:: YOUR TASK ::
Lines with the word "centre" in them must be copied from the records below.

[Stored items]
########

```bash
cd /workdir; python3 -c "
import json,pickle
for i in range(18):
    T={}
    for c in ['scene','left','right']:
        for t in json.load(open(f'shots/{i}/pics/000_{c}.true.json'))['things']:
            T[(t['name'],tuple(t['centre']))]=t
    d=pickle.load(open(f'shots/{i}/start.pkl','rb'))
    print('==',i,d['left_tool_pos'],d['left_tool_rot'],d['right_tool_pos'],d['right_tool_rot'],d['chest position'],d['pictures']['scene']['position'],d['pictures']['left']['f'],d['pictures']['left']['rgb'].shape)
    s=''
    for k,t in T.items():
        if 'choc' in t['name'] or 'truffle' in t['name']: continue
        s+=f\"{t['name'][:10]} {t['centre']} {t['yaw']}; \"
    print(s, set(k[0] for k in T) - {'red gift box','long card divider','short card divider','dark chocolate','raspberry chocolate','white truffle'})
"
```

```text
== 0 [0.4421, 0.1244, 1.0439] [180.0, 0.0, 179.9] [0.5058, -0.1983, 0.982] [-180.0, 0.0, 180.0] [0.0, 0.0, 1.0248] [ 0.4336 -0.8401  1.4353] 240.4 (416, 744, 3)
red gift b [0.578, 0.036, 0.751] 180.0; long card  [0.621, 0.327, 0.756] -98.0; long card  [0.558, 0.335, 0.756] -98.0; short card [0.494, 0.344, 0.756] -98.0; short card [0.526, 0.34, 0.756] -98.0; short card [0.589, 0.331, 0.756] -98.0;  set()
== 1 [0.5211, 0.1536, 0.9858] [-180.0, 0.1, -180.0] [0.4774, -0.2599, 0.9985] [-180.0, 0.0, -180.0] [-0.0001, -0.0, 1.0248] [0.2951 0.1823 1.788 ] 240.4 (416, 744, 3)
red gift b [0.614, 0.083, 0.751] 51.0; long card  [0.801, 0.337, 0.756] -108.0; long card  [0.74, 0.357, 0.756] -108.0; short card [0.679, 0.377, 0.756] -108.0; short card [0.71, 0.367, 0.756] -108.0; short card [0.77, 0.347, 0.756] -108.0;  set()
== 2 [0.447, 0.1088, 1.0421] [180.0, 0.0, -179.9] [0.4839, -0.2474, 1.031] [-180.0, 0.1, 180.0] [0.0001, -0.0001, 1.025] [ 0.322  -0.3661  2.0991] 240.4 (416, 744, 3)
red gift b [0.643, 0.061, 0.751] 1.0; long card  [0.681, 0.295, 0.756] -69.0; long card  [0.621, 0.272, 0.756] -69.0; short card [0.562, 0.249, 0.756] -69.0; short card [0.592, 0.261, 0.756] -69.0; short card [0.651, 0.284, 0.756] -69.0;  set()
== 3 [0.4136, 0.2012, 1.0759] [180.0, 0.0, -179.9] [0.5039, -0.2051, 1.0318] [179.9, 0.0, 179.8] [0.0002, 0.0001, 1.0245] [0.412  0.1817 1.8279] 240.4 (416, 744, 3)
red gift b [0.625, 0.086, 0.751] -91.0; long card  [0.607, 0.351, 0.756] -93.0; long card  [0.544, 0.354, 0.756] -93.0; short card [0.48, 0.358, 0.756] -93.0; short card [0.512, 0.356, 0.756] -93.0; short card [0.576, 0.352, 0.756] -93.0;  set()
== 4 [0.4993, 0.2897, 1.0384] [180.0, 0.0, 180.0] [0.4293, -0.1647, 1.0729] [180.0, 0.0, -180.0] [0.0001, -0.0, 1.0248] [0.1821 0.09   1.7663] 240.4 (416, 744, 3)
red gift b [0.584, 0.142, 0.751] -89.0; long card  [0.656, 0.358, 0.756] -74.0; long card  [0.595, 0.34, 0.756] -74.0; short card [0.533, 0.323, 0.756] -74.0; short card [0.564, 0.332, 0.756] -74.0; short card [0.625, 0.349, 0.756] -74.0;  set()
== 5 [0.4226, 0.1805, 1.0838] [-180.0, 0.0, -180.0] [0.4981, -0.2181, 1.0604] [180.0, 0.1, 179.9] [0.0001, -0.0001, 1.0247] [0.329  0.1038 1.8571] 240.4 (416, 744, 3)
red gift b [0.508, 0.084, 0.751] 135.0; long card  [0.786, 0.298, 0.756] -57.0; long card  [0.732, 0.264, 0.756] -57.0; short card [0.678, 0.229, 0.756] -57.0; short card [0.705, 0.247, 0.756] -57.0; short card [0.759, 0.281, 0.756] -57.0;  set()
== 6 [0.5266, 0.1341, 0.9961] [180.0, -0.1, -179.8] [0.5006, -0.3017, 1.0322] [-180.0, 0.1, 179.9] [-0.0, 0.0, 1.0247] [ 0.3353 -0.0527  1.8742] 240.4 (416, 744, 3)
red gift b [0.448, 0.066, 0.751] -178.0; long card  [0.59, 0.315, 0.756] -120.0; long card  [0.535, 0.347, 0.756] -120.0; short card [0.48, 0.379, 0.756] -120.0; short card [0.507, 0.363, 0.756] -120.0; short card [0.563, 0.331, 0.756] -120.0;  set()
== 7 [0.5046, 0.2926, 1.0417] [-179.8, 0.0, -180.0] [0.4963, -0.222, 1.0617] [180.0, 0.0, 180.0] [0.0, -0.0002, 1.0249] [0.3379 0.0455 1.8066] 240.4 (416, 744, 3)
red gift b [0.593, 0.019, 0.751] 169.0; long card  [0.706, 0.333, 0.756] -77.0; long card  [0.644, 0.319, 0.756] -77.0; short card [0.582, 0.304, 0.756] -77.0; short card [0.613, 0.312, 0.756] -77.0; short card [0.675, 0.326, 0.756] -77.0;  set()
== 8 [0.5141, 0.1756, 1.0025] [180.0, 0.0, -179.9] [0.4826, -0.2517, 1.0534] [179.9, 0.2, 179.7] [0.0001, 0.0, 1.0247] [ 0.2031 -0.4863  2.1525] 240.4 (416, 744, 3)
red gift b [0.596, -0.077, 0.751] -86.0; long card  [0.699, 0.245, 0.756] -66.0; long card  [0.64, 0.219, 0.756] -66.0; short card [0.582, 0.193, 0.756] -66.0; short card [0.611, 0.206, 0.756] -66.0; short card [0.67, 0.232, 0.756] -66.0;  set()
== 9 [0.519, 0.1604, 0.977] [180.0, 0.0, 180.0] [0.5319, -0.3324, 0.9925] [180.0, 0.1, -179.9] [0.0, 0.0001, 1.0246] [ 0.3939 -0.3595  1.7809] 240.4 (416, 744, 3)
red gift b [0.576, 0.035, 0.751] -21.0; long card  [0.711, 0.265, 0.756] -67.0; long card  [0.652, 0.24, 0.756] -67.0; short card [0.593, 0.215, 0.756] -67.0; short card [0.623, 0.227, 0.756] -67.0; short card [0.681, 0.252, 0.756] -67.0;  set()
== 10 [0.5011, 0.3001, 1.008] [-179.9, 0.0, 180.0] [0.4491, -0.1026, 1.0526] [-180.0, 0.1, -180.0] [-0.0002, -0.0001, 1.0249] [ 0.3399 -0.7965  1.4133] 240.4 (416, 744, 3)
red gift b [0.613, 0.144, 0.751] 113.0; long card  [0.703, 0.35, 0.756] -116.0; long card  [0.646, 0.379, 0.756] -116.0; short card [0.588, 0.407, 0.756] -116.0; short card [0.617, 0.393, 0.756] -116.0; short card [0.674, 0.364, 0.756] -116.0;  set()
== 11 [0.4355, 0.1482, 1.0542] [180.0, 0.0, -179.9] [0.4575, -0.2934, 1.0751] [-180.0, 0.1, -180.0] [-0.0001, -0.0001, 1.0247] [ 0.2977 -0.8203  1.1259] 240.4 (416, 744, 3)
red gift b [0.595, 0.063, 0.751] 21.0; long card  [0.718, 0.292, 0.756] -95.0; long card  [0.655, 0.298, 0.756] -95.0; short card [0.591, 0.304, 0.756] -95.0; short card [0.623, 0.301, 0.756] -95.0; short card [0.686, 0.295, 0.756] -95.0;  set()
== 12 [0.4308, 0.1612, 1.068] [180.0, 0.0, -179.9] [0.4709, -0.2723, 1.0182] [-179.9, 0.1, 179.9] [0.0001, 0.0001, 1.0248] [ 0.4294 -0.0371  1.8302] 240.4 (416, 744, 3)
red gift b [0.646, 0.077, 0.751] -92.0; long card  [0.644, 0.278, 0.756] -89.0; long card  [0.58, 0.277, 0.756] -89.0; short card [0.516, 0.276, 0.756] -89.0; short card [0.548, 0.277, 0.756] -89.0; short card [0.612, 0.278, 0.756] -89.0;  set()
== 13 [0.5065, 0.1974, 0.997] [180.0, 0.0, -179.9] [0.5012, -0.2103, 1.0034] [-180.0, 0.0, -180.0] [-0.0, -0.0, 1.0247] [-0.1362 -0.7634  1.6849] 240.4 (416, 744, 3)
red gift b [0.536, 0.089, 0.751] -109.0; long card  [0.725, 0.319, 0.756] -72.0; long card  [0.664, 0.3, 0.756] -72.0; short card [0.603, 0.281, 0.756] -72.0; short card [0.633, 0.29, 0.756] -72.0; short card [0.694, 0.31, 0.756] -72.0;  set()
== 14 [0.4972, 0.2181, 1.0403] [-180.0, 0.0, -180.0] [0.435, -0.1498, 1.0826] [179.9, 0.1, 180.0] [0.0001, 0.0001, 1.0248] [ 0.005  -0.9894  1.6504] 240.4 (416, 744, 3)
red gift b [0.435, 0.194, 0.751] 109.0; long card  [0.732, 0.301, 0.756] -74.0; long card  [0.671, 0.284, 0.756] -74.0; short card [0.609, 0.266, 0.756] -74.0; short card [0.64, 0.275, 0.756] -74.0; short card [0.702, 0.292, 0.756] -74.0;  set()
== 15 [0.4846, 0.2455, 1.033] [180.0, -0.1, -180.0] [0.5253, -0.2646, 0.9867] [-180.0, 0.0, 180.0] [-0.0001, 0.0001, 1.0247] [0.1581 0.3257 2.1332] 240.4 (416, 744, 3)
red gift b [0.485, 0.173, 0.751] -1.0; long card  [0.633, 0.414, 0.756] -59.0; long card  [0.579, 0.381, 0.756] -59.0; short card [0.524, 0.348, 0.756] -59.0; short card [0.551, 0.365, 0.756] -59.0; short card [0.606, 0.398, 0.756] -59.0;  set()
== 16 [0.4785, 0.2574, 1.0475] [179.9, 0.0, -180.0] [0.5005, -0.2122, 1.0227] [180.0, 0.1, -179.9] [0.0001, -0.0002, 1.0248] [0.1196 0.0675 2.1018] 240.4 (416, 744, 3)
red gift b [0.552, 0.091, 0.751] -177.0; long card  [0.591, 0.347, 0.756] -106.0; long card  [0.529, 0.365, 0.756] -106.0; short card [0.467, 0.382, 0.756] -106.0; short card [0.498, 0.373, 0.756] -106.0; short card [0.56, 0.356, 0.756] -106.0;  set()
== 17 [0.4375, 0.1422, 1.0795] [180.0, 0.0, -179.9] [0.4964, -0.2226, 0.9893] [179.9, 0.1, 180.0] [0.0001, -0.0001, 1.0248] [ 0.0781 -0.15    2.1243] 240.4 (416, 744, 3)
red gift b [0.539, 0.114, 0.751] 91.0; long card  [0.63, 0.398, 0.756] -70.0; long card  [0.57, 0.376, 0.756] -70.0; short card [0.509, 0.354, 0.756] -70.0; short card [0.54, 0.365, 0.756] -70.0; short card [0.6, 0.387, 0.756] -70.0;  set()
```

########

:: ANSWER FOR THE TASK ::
            T[(t['name'],tuple(t['centre']))]=t
        s+=f\"{t['name'][:10]} {t['centre']} {t['yaw']}; \"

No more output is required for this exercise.